NE OLUYOR DA OLMUYOR

Kuban Paul Seauhmann
02.12.2003

Başlık anlamsız oldu. Bu kadar anlamsızlık içinde başlığın anlamlı olması çok da önemli değil. Bu haftaki yorumumuzu televizyon ve radyo üzerine yapalım.

Türkiye Hükümeti bir karar aldı ve etnik dillerde yayına izin verdi. Bir anda inanılmaz gibi görüldü. Gerçekten olur muydu? Oldu ama bizim yorum başlığı gibi oldu.

Kısaca durumu özetleyelim: RTÜK, Türkçe dışındaki dillerde yayını düzenleyen yönetmeliği hazırladı. RTÜK’ün izleyici profilini oluşturmasından sonra yerel kuruluşlar etnik kültür yayını yapabilecek. Radyoların günde 60, televizyonların 45 dakika yayın hakkı var.

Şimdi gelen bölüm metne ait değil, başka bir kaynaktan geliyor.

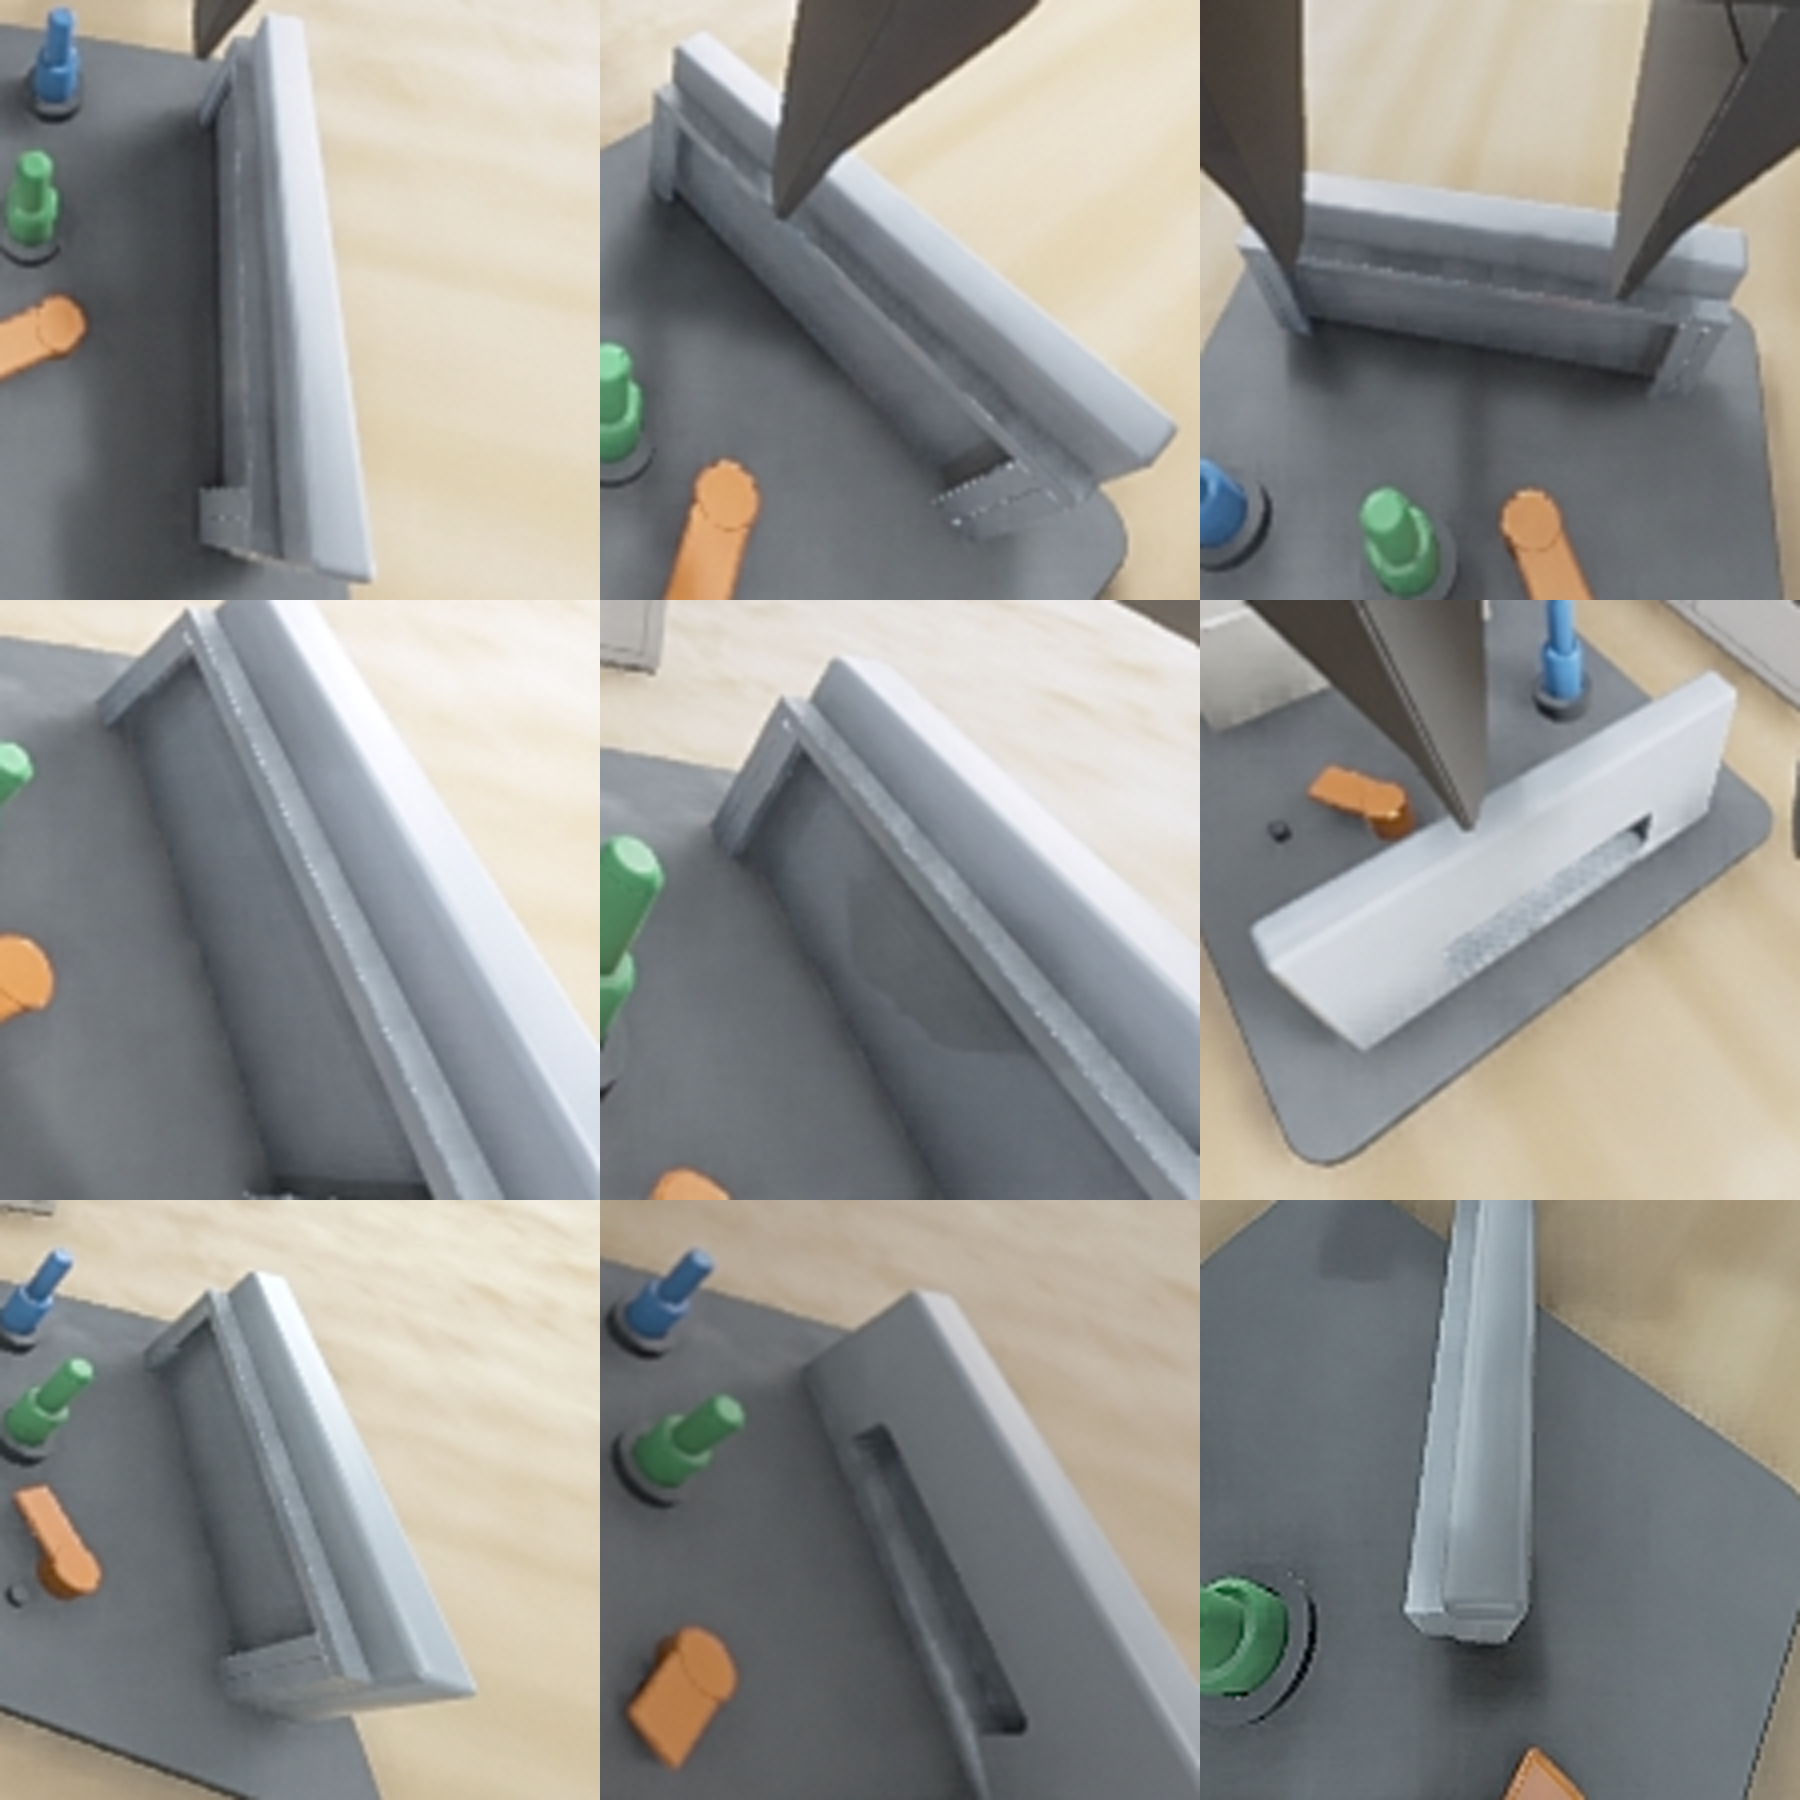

Bu durumda dağ fare doğurdu. Yani bize kanaldan su akacak ama koskoca ırmaktan bir parmak boru aracılığıyla. İşin daha da trajikomiği; eğer programınızı televizyonda yayınlıyorsanız Türkçe altyazı yazmak zorundasınız. Radyolarda da programın hemen ardından Türkçe olarak aynı program bir kez daha yayınlanacak.

Profesyonel yayıncılık açısından komik ötesi bir durum.

Unutmadan; bir de yayınlarınızda dil eğitimi veremeyeceksiniz. Haftada 4 saat yayınla nasıl olacaksa? Yani insanlarla resmi makamlar aracılığıyla alay ediyorlar.

Ama bu iş böyle, gelişmemiş ülkede yaşamanın bedeli ağır.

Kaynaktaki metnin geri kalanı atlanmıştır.